Le premier projet se présente sous la forme d’un centre d’archivage, d’une fondation, collectant des documents historiques à disposition des chercheurs mais est en réalité une fiction dont les matériaux sont produits voir inventés par l’artiste. Les notions de documents, d’histoire, de mémoire, sont détournées, déplacées. L’artiste brouille les frontières entre fiction et documentaire. A travers The Atlas Group, Walid Raad explore l’histoire contemporaine du Liban et de la guerre civile qui a ravagée le pays entre 1975 et 1991, mais il questionne aussi l’amnésie collective d’après-guerre, les représentations possibles de l’histoire ou encore la validité de ses témoins.

Le second projet, Scratching on things I could disarow, vise plus largement le Monde arabe et sa relation à l’art. Walid Raad s’intéresse à se nouveau besoin de consommer l’art, aux récentes et toujours plus nombreuses créations d’infrastructures pour accueillir la création, à cette fascination pour « l’art arabe » dans une région pourtant largement touchée par de multiples conflits.

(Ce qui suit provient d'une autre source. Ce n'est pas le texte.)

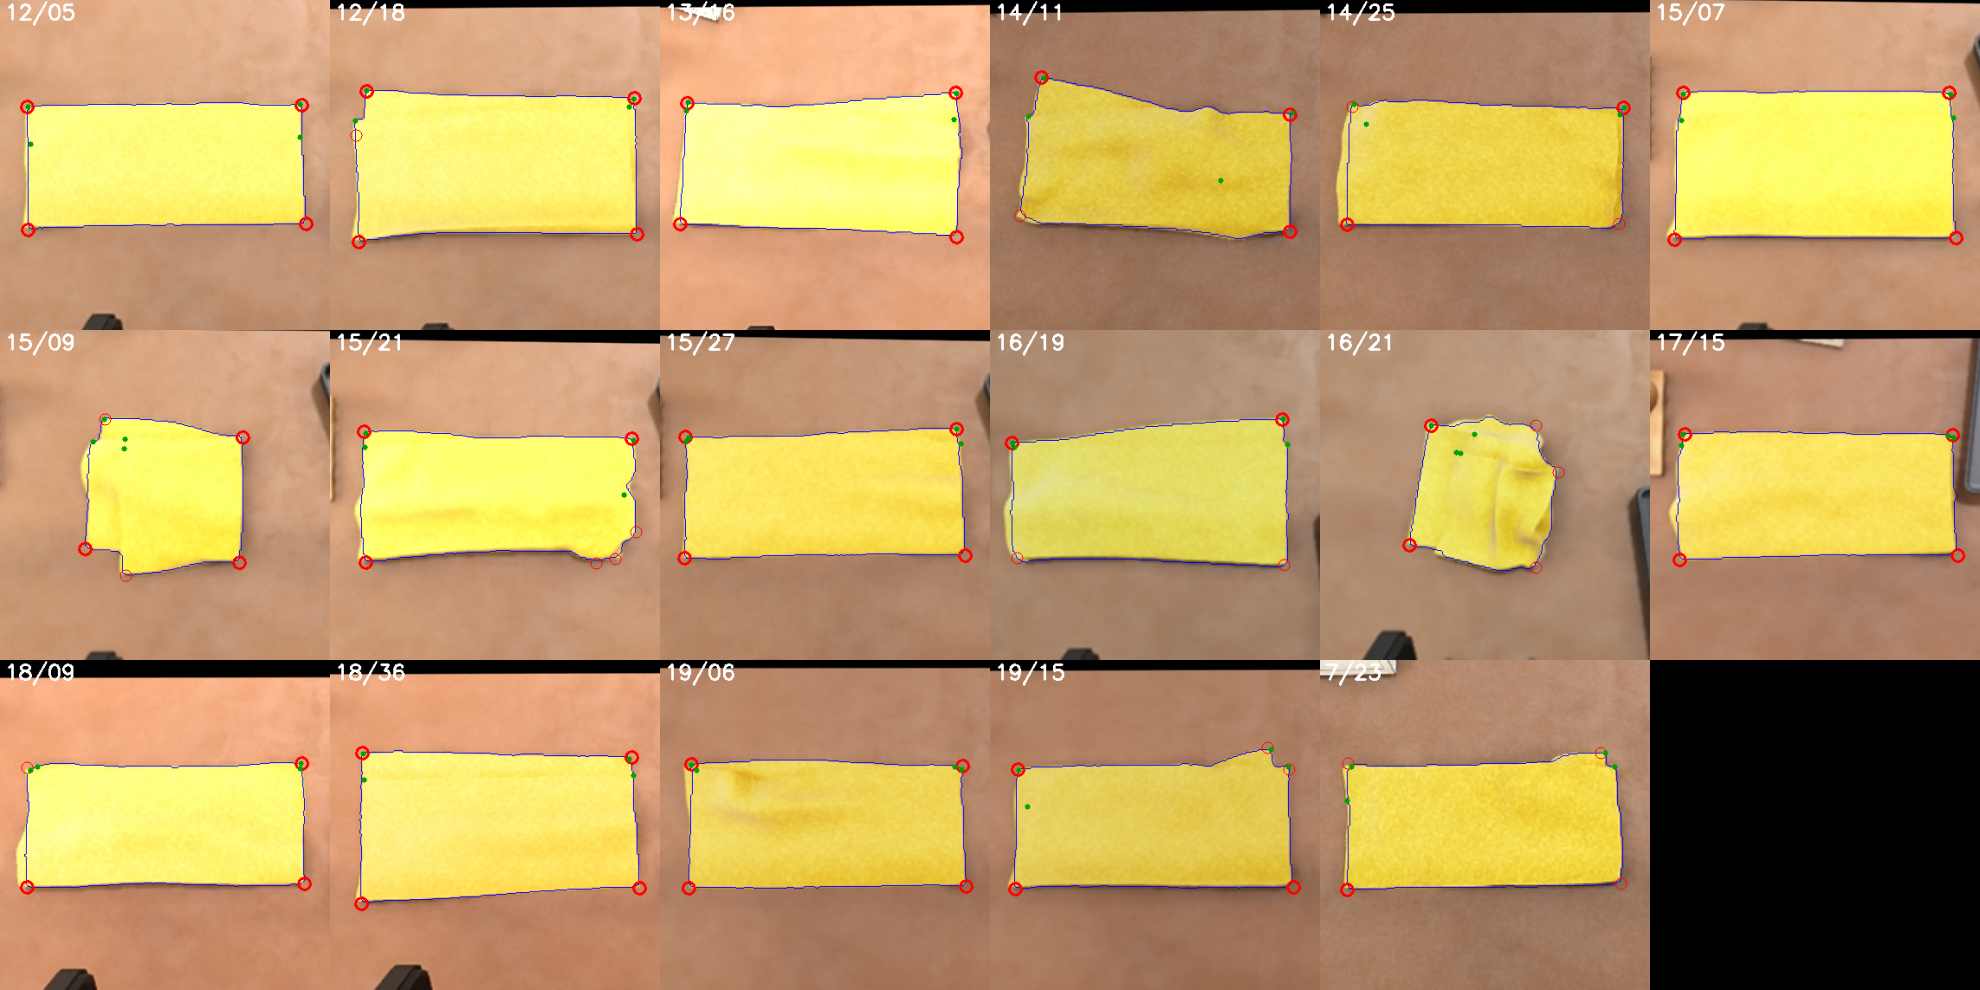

Même si dans son dernier projet il ne va pas jusqu’à s’intéresser au marché de l’art et aux investissements massifs des scheiks, princesses et autres rois de la région, le marché de l’art, lui, s’intéresse de plus en plus à sa production. Et pour preuve, en avril 2015 Sotheby’s Doha frappe son nouveau record en salles grâce à la vente d’une série de quatre photographies datées de 1989 cédée pour 70 000 $ (Scratching on things I could disarow, le 21 avril). Ses œuvres n’avaient jusqu’alors pas dépassées les quelques 40 500 $ réalisés en 2012 par Christie’s Londres (Untitled (BEY82_Soldiers_I, 1982-2004), 1982-2004), le 28 juin). Encore discret sur le marché, ce n’est qu’en 2012 qu’une des ses photographie à fait sa première entrée (Untitled, from the series «We are decided to let them say…», cédée 17 637 $ le 13 octobre chez Sotheby’s Londres). De même, seules 19 œuvres sont à ce jour passées à l’encan. Il faut dire que le formats des ses créations (textes, photographies, vidéos, installations ou encore performances) rendent sont œuvre moins accessible, moins séduisante pour le marché mais reste d’autant plus cohérent avec la singularité et la profondeur de sa démarche.